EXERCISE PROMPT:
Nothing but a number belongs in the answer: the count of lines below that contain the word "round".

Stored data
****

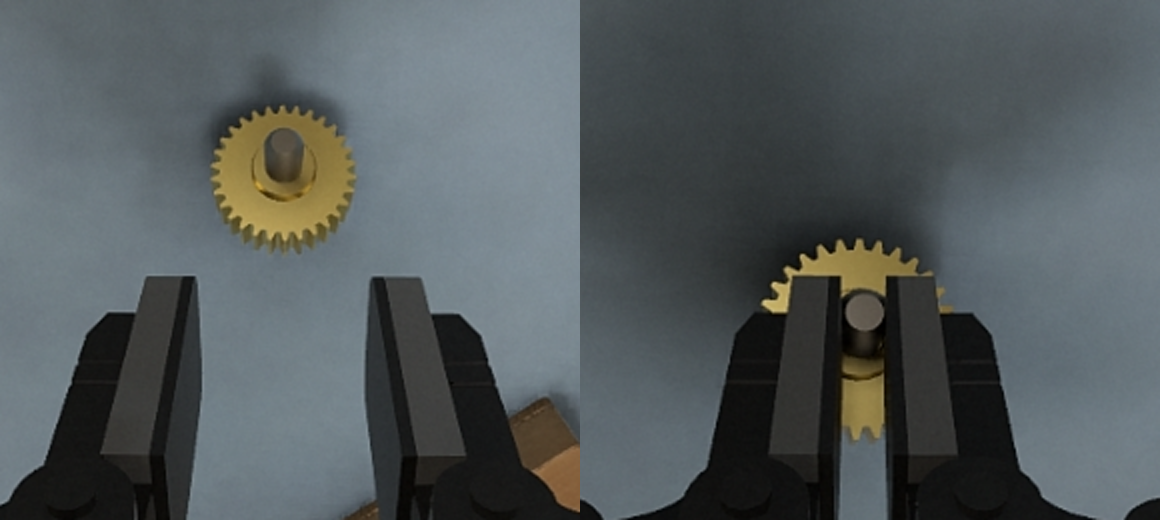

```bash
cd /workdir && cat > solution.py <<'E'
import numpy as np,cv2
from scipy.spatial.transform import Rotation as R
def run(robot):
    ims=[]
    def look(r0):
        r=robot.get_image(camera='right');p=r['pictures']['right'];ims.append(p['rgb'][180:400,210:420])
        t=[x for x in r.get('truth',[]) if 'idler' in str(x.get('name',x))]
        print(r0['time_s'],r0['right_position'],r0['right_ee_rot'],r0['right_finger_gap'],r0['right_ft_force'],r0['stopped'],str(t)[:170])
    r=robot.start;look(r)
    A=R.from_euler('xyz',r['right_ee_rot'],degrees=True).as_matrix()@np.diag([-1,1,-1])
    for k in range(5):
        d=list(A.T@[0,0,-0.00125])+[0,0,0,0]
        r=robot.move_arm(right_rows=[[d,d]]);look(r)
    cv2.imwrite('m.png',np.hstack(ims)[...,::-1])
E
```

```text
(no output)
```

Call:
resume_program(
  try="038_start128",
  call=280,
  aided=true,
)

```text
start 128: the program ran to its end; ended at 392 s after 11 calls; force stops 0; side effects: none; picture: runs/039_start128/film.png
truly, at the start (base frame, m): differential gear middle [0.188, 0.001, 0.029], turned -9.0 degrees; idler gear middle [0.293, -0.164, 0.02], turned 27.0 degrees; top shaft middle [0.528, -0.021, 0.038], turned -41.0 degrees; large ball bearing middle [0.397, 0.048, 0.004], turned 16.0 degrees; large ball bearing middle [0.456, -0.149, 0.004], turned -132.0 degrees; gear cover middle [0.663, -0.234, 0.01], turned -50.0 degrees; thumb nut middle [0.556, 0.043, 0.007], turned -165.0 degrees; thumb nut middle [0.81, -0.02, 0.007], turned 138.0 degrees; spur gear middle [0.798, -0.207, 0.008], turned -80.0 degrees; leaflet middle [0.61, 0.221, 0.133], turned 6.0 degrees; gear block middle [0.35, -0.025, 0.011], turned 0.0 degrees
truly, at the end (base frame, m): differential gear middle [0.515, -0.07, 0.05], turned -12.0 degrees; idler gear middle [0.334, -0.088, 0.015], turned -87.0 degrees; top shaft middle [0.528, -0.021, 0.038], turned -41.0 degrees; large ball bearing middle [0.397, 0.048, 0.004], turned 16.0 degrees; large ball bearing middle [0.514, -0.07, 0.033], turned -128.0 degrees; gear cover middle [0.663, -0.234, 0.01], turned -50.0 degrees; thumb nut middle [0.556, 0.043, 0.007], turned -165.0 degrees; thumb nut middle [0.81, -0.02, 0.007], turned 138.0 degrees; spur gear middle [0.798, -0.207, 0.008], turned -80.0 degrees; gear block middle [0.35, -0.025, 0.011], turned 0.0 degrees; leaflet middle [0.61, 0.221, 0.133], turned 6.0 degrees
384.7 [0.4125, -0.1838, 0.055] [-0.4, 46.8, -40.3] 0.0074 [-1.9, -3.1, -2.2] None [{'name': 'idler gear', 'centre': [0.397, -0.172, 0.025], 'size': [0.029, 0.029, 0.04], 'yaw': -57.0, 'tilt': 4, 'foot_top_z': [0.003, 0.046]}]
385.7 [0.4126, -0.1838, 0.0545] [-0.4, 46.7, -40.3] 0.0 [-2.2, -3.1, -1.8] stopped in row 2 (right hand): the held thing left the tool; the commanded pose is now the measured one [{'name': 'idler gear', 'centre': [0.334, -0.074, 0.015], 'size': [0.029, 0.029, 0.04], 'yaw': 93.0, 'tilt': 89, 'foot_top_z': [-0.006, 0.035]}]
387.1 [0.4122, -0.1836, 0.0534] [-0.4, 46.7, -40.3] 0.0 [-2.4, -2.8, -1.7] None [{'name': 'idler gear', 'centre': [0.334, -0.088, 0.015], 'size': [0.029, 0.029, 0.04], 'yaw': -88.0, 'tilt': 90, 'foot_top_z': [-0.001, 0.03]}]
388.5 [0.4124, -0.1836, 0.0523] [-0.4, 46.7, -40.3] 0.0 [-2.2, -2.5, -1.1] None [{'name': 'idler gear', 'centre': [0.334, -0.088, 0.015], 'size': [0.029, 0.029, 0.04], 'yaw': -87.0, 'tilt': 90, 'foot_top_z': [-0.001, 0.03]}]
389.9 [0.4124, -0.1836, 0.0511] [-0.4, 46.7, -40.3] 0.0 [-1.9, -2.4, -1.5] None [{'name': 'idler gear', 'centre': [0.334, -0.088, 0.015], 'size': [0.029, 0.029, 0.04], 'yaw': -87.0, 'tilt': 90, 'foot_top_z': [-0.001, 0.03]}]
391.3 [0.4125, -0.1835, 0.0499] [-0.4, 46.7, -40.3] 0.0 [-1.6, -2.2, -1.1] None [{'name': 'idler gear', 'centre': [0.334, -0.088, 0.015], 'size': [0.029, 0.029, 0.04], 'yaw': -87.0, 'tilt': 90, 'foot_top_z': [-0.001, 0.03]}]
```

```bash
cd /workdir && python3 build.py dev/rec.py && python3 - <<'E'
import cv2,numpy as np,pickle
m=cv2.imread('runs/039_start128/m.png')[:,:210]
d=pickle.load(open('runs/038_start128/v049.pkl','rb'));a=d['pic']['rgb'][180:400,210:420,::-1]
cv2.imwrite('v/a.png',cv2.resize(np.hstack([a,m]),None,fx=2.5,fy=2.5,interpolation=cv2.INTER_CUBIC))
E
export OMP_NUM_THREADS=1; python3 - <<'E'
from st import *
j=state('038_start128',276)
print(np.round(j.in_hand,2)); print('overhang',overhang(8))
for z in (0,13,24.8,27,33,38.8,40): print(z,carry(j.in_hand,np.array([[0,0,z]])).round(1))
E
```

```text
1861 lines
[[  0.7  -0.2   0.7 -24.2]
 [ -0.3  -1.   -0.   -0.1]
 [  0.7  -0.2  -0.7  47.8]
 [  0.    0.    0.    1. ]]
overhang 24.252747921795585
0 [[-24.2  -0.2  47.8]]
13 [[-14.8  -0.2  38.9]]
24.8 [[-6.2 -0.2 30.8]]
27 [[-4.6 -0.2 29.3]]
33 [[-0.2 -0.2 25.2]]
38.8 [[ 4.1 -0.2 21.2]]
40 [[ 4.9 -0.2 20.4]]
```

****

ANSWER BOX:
2